National Constituent Assembly

By virtue of such a minimal change, there would emerge, in effect, a constituent assembly of all the eligible candidates who tossed their hats in the ring for a particular electoral cycle. So rather than simply 338 MPs, there would be an active body likely 4 or 5 times that of engaged local participants in the parliamentary process. Through the active engagement of those local participants, citizens could feel they still had influence on issues at the national legislative centre in Ottawa from their local perspective throughout the parliamentary cycle.

One possible amendment: should all candidates be able to aggregate their weighted voting preferences for a legislative vote rather than just having it exercised within a riding vote? In other words, should the larger constituent assembly be able to vote collectively, in proportion to the general election results, rather than simply within and for a single riding vote, on voting issues before Parliament? Well, that can may best be kicked down the road for a later day when, with more experience with the proportional legislative voting system, Canadians could decide when that would be appropriate.

In any case, this relatively simple change (relatively simple in process but not necessarily in consequence) would mean that a more proportionally representative parliament would continue to reform the governing process and tinker with improving it, rather than the current, and apparently last, of the first-past-the-post gangs trying to rig the future game to its advantage.

Pilot Projects

Since this legislative voting system is riding-based, it need not be implemented across the entire country in one go. As a result, pilot projects in one, or a small number of ridings, would be perfectly feasible, since the outcome (casting the riding vote on a voting matter in the House of Commons) remains the same as the current system. So a single riding could easily test-drive the proportional voting system among local candidates without disturbing the operations of the legislature as a whole in any significant way.

Riding Referenda

In conjunction with the development of pilot projects, all ridings in Canada could have a general election ballot referendum asking voters if they wanted to test-drive the proportional legislative voting system.
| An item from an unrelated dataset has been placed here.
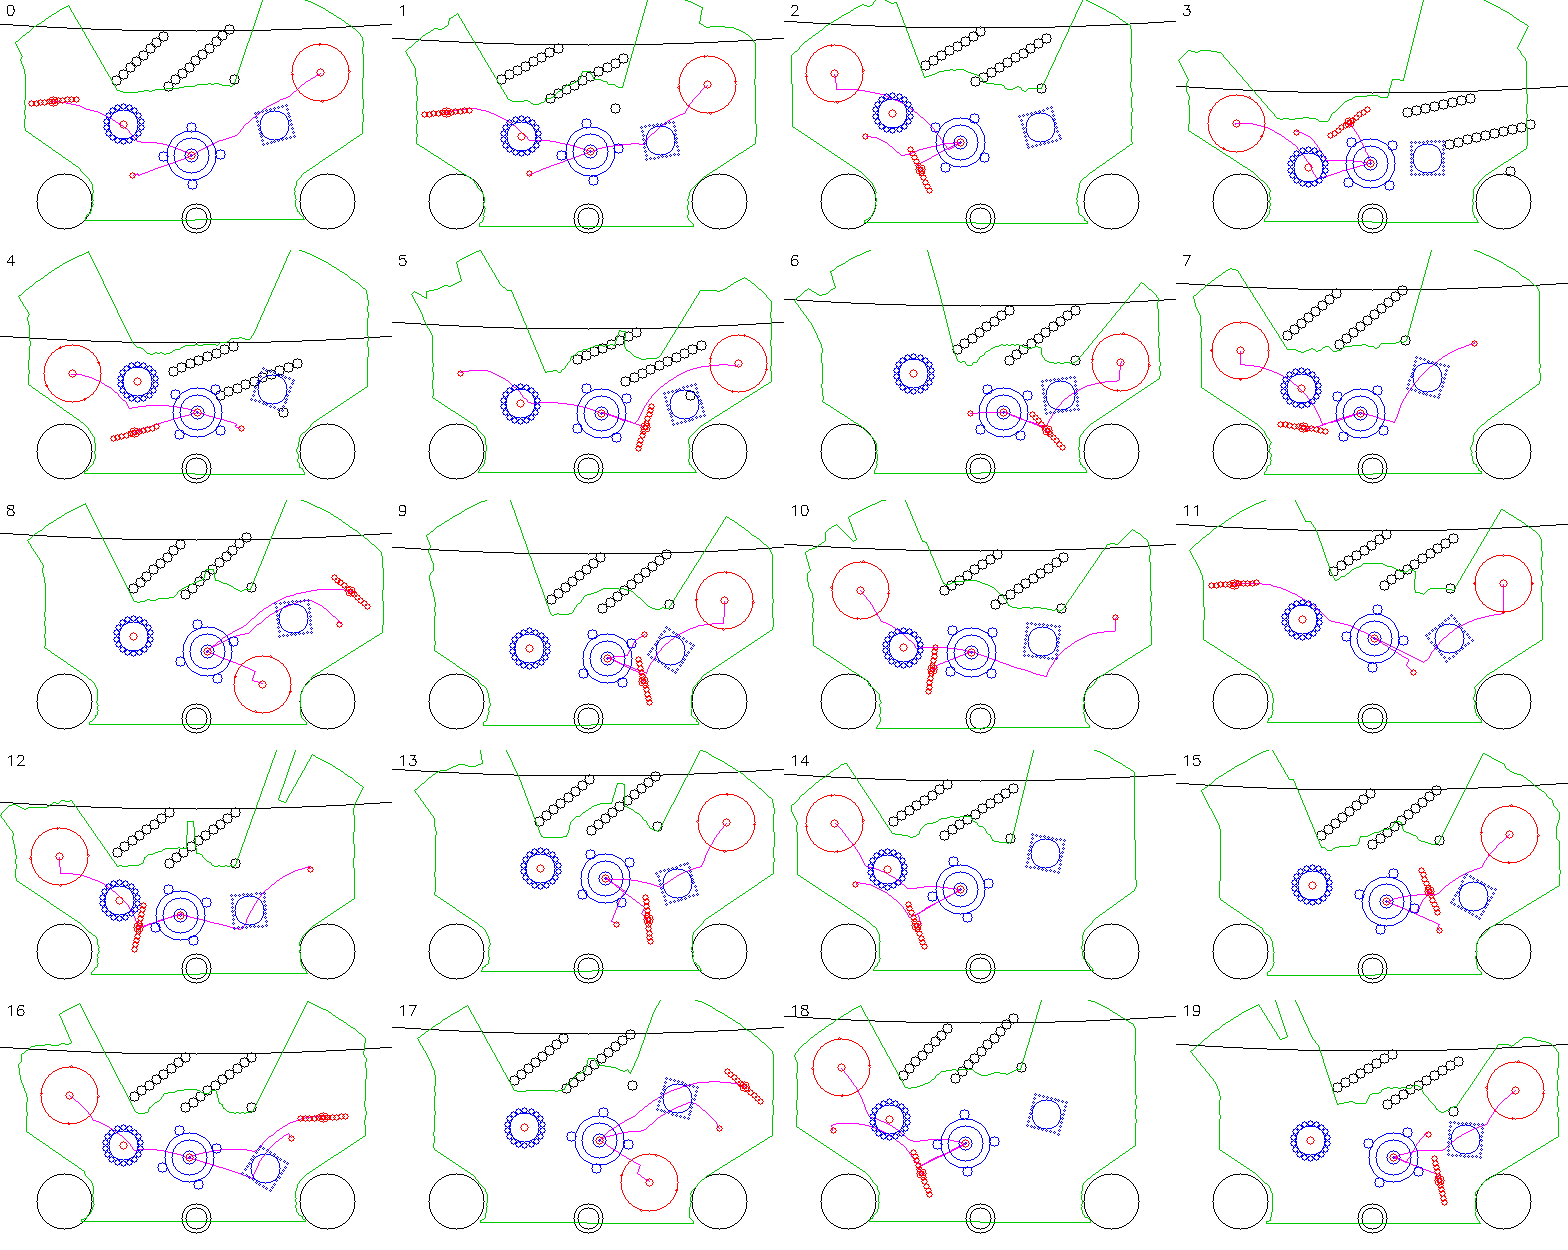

Triggering the test-driving of the pilot project could then be based upon a majority riding result for that question. Adding a question to a general election riding ballot would be a relatively inexpensive and democratic way of proceeding according to local riding wishes, rather than having a system imposed across the country in one go and on ridings which prefer the current system.


A Proportional MP Voting system preserves much of the existing system while simply tweaking the one thing that is at the centre of the problem: a winner-take-all versus a proportional riding voting system in the democratic legislature. The overwhelming consensus is that the first-past-the-post system is broken and unfair. We argue here that that is because someone with less than 50% support of the riding electorate heads off to Ottawa with 100% control of the riding vote. That’s what needs to be fixed.

In the new Proportional MP Voting system all eligible local candidates stay in the system and are integrated into the legislative voting mechanism in a transitional process according to the wishes of local electorates. Voila! You have a new House of Commons proportional voting system, easy to understand, relatively easy to implement and democratically favouring local interests.